兄から手渡されたリオンを両手で受け取ると、姉は複雑な顔をした。やっぱり、他の編みぐるみたちが自由自在に動いているのを見ると、切なくなるのかな? だったらレベル上げを頑張ればいい。どれだけレベルが上がったらリオンが動くのかは、わからないけど。


「どんな魔法なんだ……?」


さすがのレオンさんも呆然として呟くのみ。そりゃ編みぐるみがわちゃわちゃ動いたら驚くよね。レオンさん、その子たちは魔法を使って探索したり、攻撃したりできるんですよーっ。

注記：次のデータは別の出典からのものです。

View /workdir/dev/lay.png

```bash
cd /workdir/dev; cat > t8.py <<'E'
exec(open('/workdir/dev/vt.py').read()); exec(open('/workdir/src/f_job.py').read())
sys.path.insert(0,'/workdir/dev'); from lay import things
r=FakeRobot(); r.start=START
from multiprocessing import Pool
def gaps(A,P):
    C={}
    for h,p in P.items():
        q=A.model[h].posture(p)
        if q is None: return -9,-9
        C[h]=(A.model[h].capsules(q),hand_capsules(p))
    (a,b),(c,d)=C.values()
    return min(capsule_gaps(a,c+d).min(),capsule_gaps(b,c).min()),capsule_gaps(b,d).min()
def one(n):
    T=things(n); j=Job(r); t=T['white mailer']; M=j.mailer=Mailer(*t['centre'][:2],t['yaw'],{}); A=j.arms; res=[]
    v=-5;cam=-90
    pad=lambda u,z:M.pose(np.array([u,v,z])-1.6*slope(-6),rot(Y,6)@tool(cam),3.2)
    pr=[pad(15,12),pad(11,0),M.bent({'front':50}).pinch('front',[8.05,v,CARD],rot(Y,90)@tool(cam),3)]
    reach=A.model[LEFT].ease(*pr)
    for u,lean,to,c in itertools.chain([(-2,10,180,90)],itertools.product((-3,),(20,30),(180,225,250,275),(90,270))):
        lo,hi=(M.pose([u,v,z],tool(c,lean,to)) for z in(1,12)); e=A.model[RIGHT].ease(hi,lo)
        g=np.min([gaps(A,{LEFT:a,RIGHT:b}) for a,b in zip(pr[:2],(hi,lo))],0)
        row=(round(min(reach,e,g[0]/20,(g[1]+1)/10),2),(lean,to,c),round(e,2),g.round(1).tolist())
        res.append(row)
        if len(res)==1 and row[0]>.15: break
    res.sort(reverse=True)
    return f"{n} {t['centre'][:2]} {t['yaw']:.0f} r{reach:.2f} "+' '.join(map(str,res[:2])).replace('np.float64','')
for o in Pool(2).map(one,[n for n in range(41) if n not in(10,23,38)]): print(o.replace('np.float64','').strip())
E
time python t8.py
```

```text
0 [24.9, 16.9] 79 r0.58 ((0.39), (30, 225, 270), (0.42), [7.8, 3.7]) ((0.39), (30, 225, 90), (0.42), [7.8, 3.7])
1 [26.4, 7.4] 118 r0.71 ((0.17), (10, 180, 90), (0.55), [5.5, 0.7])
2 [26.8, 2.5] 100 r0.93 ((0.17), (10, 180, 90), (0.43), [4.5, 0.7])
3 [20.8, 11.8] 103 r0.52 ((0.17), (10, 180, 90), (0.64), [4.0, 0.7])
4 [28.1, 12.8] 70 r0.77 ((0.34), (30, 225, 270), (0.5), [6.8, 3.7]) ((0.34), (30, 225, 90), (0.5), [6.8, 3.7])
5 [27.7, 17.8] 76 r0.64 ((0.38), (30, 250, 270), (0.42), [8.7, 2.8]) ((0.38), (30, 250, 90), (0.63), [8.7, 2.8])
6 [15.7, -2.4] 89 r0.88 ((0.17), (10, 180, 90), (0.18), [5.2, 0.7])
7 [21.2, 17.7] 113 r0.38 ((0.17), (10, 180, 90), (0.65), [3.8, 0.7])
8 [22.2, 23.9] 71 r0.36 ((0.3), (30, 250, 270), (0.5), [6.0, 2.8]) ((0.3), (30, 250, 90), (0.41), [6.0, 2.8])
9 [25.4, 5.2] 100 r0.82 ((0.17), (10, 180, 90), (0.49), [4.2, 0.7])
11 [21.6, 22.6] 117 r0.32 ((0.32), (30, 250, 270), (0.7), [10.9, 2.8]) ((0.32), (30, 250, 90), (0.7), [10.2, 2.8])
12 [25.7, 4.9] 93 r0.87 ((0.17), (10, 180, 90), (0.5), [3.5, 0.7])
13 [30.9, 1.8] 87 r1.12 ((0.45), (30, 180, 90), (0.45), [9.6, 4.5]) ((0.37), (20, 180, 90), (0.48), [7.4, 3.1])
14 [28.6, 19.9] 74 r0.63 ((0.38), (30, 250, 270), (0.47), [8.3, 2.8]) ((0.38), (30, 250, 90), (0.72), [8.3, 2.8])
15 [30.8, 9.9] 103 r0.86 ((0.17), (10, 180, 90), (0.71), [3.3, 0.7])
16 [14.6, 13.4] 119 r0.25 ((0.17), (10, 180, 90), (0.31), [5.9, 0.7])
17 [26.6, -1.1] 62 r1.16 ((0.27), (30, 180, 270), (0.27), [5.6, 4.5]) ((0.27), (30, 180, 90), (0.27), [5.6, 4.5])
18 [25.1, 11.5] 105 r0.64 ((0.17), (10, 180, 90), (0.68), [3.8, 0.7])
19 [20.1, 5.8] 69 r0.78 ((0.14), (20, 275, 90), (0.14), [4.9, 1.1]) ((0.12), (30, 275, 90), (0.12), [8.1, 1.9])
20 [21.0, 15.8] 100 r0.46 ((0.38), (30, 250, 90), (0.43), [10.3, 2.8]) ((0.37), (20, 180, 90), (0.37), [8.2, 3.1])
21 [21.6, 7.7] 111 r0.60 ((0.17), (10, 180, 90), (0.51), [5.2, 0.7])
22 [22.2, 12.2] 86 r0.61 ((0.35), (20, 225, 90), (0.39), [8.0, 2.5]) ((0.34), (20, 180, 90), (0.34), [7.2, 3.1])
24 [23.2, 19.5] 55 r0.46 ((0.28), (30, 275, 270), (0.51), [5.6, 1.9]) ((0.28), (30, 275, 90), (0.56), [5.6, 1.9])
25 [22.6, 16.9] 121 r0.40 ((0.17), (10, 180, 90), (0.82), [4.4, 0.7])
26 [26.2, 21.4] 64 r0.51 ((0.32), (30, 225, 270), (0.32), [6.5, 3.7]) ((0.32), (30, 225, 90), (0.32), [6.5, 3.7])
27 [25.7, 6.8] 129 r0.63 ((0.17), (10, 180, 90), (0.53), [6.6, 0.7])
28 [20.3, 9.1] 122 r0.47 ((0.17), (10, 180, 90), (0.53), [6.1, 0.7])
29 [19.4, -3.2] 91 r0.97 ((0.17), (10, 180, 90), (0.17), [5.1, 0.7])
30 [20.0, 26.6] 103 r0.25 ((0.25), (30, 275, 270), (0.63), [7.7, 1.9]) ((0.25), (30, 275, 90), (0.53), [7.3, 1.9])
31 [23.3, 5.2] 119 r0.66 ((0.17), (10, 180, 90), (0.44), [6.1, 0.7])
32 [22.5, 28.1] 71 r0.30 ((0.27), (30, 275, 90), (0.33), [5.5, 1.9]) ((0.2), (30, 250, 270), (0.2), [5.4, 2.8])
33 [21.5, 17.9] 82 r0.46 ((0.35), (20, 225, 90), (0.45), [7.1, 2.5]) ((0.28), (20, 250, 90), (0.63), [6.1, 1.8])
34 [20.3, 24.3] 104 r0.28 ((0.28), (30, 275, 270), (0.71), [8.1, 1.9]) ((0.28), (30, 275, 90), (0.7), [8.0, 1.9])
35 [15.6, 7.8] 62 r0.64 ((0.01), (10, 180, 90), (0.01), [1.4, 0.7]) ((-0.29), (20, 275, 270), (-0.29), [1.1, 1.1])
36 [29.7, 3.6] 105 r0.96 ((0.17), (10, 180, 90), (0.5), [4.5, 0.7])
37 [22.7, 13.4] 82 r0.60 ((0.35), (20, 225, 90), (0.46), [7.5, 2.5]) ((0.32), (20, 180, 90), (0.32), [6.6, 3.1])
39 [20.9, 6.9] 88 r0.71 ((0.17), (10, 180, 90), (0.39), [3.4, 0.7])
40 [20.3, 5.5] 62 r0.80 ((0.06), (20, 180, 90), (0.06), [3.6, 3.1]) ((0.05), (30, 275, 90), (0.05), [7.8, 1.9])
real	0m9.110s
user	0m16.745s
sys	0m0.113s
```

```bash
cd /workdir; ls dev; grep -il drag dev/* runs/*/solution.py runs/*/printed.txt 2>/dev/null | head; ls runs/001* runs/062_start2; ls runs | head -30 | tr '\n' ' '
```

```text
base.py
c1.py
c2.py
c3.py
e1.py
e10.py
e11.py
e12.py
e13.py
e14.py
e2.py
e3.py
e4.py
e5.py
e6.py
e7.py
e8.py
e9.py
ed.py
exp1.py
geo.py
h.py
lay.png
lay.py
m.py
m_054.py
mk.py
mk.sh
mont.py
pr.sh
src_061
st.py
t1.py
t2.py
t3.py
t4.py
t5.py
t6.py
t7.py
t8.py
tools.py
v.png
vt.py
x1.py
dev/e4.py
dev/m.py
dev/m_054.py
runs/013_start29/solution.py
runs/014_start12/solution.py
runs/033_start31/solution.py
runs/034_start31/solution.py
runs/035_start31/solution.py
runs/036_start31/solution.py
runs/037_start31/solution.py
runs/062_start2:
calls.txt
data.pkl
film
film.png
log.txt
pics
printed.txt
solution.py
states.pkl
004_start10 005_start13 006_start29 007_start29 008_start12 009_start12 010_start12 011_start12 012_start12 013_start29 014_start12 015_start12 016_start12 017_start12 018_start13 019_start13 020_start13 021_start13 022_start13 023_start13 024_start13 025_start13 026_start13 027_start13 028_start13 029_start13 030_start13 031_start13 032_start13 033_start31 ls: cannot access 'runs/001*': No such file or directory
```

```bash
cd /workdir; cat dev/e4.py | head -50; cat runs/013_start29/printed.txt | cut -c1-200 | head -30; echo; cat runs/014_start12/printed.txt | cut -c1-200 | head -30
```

「これは菊華のスキルです。俺たちもよくわからないけど、『手芸創作』ってスキルで、裁縫に関するスキルみたいなのですが……。実際は何をしたらどうなるか本人にもわからず、こんなことになってまして」


てへへ、と照れ笑いをして誤魔化す兄に習い、私も横でへへへと笑っておいた。


「スキル……。まさか、こんなことができるスキル?」


レオンさんはますます理解できずに頭を抱えている。私たちも前の世界で動く編みぐるみを見たらそうなる。でもここは私たちにとっては異世界だから、なんでもありの精神なんだよね。


「正直、魔物討伐は小次郎に頼り切りだったので……こいつらの力を借りられて助かっているんです」


「あんなにちびっこいのに?」


「レオンさん。あの子たちは本来もっと大きくなれるんです。ただ、大きいと目立つので編みぐるみの大きさで動いてます」


私の言葉にレオンさんは目を大きく見開いた。大丈夫? 驚きすぎて頭の中ショートしてない?


「ぬいぐるみが……縮小化スキル持ち? レ、レーゲンと同じ?」


「へ?」


あの毛糸でできたどこか間抜けな顔をした編みぐるみ隊が、ドラゴンのレーゲンと同じとは?